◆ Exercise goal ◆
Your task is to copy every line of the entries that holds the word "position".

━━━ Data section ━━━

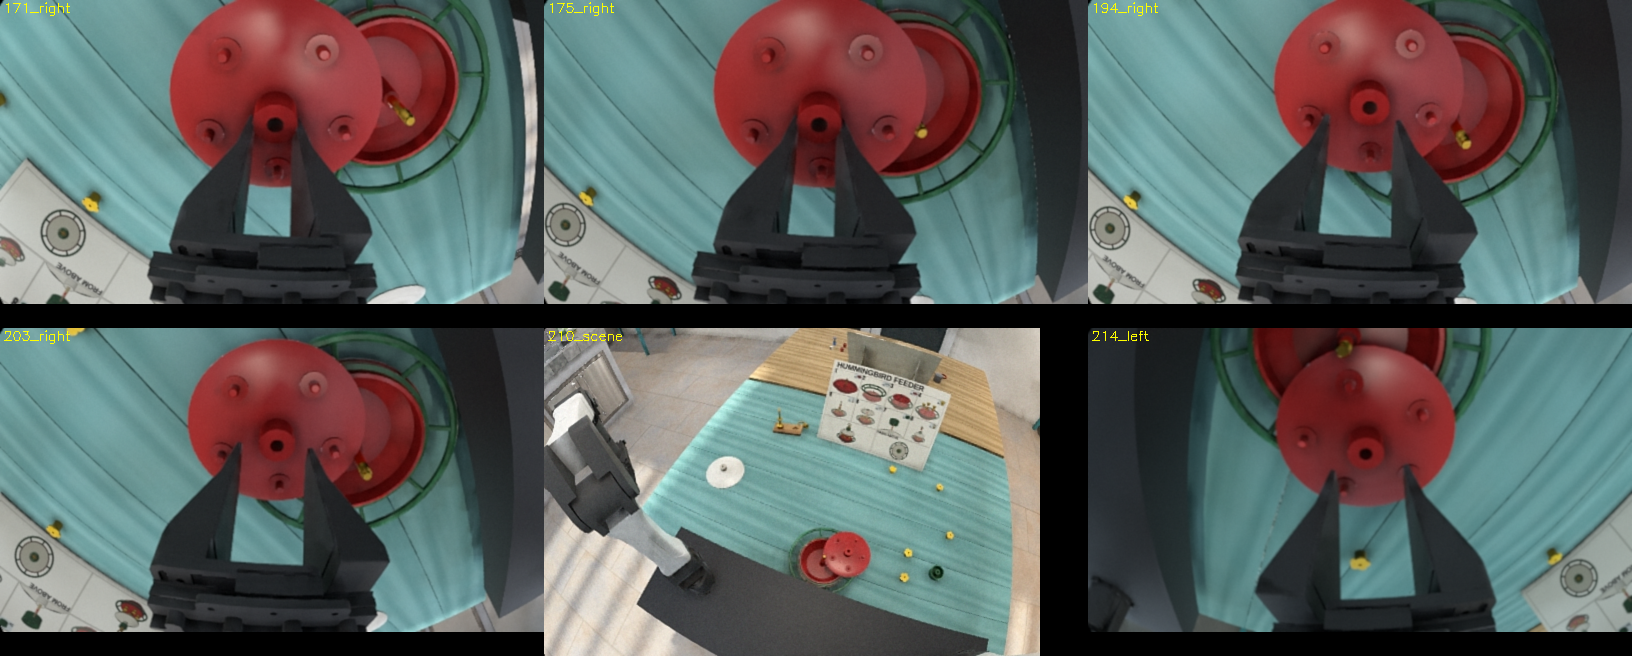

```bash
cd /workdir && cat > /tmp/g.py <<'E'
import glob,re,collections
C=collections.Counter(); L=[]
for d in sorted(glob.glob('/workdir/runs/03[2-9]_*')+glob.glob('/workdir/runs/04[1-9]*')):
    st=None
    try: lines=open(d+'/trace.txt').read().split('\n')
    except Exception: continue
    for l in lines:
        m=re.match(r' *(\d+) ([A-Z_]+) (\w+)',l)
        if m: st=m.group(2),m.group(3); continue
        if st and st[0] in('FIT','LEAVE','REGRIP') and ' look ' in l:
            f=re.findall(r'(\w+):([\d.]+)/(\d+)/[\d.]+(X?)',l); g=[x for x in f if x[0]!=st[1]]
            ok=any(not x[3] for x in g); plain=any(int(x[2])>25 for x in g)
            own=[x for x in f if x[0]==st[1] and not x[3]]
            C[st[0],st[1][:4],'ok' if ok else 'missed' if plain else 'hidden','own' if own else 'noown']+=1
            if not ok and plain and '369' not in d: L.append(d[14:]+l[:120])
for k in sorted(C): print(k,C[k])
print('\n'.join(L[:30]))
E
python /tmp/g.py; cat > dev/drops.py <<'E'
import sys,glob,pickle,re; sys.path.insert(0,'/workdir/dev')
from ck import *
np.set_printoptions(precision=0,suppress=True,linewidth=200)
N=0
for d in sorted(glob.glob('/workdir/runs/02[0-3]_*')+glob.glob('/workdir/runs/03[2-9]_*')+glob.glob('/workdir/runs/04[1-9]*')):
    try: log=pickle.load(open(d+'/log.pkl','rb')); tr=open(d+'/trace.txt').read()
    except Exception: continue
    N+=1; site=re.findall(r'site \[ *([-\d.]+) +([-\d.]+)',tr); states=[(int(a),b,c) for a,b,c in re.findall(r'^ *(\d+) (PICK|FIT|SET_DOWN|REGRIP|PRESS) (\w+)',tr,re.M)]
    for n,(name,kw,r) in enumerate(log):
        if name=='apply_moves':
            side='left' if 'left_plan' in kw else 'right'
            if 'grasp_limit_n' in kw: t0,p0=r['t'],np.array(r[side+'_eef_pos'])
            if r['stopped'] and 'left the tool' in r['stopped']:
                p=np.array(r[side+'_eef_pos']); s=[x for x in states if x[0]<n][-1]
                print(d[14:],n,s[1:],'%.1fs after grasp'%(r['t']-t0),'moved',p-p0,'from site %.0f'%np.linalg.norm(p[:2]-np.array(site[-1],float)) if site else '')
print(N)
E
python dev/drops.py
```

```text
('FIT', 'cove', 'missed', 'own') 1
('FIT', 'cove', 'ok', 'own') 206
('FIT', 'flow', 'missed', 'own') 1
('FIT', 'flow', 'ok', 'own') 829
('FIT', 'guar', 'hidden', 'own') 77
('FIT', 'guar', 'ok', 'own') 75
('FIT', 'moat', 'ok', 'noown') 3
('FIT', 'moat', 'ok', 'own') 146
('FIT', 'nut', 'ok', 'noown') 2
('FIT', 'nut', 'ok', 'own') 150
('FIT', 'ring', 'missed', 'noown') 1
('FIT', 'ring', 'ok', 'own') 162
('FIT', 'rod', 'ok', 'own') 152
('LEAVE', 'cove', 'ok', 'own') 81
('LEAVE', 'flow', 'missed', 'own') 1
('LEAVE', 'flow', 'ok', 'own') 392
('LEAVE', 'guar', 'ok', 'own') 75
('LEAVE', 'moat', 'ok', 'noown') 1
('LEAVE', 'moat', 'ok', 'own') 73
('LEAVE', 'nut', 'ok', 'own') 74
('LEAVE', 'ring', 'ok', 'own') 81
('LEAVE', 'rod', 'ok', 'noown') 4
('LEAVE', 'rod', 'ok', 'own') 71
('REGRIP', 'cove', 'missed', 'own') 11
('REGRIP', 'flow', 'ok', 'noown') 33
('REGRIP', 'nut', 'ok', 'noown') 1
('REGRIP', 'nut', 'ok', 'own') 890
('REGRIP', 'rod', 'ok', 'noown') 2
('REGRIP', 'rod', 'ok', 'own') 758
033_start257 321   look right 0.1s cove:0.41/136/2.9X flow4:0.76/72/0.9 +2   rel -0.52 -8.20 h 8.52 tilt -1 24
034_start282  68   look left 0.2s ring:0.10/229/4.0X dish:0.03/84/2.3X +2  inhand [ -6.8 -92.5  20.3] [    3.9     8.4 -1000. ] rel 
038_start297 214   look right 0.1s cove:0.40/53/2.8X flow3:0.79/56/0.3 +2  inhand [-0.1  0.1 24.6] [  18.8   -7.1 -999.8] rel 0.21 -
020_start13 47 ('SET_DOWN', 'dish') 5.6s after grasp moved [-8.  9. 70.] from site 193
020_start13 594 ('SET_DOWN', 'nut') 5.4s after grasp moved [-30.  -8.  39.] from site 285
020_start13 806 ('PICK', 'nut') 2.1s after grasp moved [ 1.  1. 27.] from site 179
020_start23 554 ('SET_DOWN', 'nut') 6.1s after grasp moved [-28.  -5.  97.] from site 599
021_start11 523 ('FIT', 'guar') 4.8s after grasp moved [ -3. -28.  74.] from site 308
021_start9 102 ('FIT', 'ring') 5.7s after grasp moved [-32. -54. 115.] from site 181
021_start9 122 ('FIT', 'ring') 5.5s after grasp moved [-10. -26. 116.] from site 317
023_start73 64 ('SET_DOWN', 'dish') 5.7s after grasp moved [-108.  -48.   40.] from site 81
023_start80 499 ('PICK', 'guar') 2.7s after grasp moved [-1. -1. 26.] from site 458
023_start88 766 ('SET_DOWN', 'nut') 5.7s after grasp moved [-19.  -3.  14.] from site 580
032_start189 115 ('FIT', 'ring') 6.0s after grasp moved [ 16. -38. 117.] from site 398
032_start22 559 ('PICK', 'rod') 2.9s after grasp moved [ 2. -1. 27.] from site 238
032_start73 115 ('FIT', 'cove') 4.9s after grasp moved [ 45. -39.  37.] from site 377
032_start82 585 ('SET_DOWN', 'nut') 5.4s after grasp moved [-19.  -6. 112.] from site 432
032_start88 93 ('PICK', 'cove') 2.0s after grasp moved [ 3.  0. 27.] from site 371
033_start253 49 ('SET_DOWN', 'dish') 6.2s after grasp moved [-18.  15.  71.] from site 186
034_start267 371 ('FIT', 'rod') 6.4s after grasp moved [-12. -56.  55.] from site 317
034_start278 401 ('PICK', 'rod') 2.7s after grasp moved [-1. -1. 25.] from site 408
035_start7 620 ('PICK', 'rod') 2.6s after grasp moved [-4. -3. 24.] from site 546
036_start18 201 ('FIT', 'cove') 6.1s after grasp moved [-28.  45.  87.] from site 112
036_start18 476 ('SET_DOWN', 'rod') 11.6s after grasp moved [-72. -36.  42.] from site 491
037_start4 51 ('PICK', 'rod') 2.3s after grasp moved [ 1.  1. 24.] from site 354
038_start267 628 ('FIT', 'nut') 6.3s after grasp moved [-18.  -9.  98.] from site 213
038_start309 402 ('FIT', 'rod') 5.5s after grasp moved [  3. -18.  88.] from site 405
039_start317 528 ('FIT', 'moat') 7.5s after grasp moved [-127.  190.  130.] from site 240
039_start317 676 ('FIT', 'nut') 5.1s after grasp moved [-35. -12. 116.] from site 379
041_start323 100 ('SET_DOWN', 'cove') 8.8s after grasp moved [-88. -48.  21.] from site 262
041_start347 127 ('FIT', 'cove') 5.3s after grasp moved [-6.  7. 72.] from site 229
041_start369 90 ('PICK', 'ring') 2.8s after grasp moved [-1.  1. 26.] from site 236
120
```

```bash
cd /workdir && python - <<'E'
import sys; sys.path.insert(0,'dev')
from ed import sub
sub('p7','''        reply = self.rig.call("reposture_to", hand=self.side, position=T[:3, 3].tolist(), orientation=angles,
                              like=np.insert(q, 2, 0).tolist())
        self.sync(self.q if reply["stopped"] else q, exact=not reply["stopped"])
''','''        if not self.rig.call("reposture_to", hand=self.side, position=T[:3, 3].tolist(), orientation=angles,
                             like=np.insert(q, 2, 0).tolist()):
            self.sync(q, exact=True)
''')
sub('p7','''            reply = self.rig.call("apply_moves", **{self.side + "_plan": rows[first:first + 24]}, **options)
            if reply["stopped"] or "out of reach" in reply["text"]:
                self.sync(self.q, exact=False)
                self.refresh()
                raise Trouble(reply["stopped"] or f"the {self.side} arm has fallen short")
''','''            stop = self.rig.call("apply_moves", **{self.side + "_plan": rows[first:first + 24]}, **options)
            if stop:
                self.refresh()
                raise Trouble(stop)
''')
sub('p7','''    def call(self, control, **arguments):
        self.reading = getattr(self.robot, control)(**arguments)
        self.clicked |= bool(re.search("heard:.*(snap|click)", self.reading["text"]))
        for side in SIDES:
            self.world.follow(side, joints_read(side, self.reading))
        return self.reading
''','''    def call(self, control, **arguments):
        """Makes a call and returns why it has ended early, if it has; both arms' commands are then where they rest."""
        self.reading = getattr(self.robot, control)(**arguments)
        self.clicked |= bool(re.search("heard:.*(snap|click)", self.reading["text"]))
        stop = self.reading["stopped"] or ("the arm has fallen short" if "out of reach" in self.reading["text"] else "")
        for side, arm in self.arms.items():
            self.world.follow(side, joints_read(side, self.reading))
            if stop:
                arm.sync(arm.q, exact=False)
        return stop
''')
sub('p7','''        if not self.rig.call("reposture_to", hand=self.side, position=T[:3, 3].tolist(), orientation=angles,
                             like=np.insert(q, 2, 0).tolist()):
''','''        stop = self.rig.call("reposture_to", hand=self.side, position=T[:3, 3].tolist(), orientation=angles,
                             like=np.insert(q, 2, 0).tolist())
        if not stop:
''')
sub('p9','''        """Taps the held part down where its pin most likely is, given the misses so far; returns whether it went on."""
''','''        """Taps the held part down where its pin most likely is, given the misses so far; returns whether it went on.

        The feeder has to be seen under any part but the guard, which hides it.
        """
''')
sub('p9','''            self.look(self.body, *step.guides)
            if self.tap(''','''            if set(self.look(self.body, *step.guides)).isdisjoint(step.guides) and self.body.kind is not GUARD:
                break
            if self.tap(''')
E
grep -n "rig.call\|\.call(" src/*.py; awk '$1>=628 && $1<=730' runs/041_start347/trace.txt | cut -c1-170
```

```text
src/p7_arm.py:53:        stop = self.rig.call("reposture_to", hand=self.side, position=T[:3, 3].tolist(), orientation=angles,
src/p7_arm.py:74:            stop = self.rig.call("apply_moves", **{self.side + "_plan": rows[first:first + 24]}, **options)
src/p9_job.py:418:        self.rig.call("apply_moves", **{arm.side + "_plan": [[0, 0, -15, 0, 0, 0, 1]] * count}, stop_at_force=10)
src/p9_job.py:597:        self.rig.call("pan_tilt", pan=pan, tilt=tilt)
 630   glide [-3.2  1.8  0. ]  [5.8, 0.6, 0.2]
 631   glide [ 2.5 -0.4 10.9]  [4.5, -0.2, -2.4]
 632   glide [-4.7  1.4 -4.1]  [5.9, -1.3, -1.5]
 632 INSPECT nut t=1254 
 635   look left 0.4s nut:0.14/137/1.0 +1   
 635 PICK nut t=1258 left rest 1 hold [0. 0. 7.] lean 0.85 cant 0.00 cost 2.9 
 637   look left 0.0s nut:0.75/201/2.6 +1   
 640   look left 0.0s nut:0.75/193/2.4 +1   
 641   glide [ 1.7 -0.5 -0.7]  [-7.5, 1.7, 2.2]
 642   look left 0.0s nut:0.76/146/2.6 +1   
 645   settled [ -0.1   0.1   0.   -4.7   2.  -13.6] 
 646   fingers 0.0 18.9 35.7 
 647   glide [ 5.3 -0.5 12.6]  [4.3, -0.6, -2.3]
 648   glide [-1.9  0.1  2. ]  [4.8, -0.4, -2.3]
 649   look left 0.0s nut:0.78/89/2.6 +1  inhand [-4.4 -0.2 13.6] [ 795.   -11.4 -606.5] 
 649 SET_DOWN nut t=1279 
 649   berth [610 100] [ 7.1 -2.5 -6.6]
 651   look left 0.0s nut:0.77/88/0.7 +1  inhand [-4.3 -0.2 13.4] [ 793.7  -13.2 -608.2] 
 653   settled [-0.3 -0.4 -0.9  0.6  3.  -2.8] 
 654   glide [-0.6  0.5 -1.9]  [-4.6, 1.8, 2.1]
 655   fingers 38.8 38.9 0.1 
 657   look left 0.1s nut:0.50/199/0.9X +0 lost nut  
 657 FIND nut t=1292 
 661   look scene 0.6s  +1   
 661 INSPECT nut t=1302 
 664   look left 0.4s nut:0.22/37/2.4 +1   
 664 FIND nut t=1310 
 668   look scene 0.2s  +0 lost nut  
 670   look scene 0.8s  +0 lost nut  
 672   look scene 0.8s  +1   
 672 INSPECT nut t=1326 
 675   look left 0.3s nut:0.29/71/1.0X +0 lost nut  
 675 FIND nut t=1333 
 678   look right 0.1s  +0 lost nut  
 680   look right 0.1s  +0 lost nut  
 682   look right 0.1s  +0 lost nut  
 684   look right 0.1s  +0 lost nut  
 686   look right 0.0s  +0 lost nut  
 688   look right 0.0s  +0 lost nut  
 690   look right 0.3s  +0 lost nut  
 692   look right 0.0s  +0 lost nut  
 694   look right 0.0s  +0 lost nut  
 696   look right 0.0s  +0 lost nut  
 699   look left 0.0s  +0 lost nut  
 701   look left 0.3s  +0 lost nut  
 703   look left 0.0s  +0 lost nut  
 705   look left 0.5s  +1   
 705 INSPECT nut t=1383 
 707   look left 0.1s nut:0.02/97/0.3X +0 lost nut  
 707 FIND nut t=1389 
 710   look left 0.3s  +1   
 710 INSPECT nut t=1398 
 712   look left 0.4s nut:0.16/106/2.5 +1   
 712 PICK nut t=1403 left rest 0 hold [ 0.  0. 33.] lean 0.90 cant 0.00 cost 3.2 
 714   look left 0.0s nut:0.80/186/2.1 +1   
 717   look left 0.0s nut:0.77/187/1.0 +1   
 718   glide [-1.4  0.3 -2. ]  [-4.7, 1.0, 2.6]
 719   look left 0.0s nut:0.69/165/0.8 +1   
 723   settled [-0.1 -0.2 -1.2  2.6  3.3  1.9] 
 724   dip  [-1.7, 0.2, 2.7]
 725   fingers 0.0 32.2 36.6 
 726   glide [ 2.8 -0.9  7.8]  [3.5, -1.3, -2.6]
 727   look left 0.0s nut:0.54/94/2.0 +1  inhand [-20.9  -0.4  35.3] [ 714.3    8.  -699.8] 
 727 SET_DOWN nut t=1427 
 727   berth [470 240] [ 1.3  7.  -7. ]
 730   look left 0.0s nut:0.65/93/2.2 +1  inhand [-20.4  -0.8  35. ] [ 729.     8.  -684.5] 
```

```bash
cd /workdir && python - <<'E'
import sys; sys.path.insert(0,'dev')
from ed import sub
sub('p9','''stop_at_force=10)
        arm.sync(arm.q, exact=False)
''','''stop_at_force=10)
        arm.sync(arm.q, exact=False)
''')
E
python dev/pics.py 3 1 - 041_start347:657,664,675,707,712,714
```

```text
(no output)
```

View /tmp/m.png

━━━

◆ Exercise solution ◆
sub('p7','''        reply = self.rig.call("reposture_to", hand=self.side, position=T[:3, 3].tolist(), orientation=angles,
''','''        if not self.rig.call("reposture_to", hand=self.side, position=T[:3, 3].tolist(), orientation=angles,
sub('p7','''        if not self.rig.call("reposture_to", hand=self.side, position=T[:3, 3].tolist(), orientation=angles,
''','''        stop = self.rig.call("reposture_to", hand=self.side, position=T[:3, 3].tolist(), orientation=angles,
src/p7_arm.py:53:        stop = self.rig.call("reposture_to", hand=self.side, position=T[:3, 3].tolist(), orientation=angles,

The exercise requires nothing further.